G0379 (Direct referral of patient for hospital observation care) on the same date of service as one of the following:
#Outpatient prospective payment system indicators code
Claims that contain services provided on the same date of service or 1 day before the date of service for HCPCS code G0378 and described by one of the following codes:.Any claim containing 8 or more units of services described by HCPCS code G0378 (Observation services, per hour).Any procedure that is assigned Status Indicator “T” (Paid under OPPS separate APC payment).The following services are included in the Observation Comprehensive APC (C-APC) 8011: G0463 (Hospital outpatient clinic visit for assessment and mgmt. G0384 (Type B emergency department visit, Level 5) G0383 (Type B emergency department visit, Level 4) G0382 (Type B emergency department visit, Level 3) G0381 (Type B emergency department visit, Level 2) G0380 (Type B emergency department visit, Level 1) In 2019, for Observation (APC 8011), a clinic or ED visit is identified through alphanumeric codes: In 2016, CMS revised the instructions and APC for Comprehensive Observation Services (COS). APC payments also apply to outpatient testing (such as radiology, nuclear medicine imaging) and therapies (such as certain drugs, intravenous infusion therapies, and blood products).

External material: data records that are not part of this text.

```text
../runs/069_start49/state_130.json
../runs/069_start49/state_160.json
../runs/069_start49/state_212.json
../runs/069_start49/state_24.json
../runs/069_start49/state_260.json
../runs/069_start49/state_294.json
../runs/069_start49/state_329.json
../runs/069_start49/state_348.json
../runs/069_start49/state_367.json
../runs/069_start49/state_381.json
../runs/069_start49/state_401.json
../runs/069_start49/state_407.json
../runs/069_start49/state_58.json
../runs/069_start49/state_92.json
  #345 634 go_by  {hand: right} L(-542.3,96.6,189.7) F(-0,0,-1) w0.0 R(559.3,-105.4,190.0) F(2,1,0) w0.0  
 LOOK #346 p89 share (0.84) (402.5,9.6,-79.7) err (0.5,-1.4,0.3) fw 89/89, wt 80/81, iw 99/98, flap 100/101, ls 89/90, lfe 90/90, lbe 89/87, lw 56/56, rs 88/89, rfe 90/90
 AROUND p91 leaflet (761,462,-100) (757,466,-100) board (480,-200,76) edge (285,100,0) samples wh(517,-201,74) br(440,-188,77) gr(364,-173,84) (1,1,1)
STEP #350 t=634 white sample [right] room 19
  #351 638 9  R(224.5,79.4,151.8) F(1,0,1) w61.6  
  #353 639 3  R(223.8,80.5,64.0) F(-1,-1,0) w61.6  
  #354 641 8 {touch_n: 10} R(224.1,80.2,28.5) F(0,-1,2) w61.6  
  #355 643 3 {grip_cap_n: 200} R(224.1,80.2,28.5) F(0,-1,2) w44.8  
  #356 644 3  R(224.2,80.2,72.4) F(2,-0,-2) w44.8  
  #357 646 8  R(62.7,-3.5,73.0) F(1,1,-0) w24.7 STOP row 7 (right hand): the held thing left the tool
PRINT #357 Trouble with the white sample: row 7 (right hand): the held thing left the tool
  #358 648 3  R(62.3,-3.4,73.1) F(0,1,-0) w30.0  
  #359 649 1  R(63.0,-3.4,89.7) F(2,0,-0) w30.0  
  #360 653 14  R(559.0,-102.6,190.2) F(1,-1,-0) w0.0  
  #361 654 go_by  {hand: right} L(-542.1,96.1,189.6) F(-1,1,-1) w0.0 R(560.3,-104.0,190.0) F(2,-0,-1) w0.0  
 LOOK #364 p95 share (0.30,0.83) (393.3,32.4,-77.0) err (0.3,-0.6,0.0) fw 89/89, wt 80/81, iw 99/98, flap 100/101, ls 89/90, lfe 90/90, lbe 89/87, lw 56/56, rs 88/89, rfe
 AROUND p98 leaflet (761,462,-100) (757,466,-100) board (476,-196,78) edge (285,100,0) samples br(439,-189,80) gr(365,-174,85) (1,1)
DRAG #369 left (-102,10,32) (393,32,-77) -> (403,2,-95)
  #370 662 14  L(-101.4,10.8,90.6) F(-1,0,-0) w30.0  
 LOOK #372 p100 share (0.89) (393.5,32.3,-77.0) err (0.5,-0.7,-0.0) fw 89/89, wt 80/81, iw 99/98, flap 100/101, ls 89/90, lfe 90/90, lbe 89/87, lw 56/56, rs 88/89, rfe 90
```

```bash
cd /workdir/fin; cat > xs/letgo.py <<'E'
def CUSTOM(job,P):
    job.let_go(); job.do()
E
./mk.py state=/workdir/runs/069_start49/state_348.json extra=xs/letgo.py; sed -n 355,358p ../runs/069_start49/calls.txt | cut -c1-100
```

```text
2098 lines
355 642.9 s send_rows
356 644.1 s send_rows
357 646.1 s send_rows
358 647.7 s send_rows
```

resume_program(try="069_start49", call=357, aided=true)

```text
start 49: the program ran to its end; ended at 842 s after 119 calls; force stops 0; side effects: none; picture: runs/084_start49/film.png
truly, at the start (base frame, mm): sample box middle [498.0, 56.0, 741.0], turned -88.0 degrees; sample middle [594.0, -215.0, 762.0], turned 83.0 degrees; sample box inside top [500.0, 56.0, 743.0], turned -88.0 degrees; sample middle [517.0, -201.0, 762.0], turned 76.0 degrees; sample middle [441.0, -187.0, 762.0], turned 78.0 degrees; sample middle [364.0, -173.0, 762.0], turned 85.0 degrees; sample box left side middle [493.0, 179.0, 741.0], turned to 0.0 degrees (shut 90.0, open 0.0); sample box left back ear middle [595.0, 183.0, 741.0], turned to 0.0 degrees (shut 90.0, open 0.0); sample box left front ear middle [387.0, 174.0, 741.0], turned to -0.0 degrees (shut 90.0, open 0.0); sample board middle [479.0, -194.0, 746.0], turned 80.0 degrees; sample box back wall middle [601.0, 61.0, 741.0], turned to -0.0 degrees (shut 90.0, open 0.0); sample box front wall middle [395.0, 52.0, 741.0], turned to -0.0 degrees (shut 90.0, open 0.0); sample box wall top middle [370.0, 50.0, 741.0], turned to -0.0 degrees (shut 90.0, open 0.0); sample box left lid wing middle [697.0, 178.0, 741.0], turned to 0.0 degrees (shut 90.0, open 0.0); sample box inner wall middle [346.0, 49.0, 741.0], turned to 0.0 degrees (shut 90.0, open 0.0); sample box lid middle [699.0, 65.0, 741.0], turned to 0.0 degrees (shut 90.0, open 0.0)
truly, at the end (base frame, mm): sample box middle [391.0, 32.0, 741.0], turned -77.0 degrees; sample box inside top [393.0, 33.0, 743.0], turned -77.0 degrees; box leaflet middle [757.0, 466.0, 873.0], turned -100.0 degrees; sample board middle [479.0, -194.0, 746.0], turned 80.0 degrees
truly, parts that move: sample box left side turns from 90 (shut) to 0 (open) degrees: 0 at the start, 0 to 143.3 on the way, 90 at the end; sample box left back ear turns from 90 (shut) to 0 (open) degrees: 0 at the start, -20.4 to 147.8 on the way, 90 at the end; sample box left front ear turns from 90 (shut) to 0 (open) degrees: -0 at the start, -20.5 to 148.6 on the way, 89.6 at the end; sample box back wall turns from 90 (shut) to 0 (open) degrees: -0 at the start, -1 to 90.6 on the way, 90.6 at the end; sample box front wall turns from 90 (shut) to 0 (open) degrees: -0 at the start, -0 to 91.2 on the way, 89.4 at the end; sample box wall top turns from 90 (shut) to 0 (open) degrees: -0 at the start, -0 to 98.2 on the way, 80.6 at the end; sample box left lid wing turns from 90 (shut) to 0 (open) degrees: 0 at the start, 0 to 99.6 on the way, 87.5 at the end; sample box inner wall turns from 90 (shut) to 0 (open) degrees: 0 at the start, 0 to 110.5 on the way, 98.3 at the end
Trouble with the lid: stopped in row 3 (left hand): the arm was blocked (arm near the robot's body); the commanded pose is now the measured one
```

Why did CMS create APCs?ĪPC payments apply to outpatient surgery, outpatient clinics, emergency department services, and observation services. For example, Status Indicator (SI) “F” - Corneal Tissue Acquisition Certain CRNA Services and Hepatitis B Vaccines, is not paid under OPPS but is paid on reasonable cost basis. A status indicator is assigned to each code to identify how the service is priced for payment.

Eventually this percent will be capped at 20% of the payment rate. Co-pays vary between 20 and 40% of the APC payment rate. The payment is divided into Medicare's portion and patient co-pay. The payments are calculated by multiplying the APCs relative weight by the OPPS conversion factor and then there is a minor adjustment for geographic location. (Many HCPCS codes are derived directly from the AMA CPT.) Since this payment is a prospective and "fixed" payment to the hospital, the hospital is at risk for potential "profit or loss" with each APC payment it receives. All services (identified by submission of CMS' Healthcare Common Procedure Coding System (HCPCS) codes on the hospital's UB 04 claim form) which are grouped under a specific APC result in an annually updated Medicare "prospective payment" for that particular APC. How do APCs work?Įach APC is composed of services which are similar in clinical intensity, resource utilization and cost. If the patient is admitted from a hospital clinic or ED, then there is no APC payment, and Medicare will pay the hospital under inpatient DRG methodology. APC payments are made only to hospitals when the Medicare outpatient is discharged from the ED or clinic or is transferred to another hospital (or other facility) which is not affiliated with the initial hospital where the patient received outpatient services. APCs are an outpatient prospective payment system applicable only to hospitals and have no impact on physician payments under the Medicare Physician Fee Schedule.

This OPPS was implemented on August 1, 2000. A part of the Federal Balanced Budget Act of 1997 required HCFA (now CMS) to create a new Medicare "Outpatient Prospective Payment System" (OPPS) for hospital outpatient services -analogous to the Medicare prospective payment system for hospital inpatients known as "Diagnosis Related Groups" or DRGs. APCs or "Ambulatory Payment Classifications" are the government's method of paying facilities for outpatient services for the Medicare program.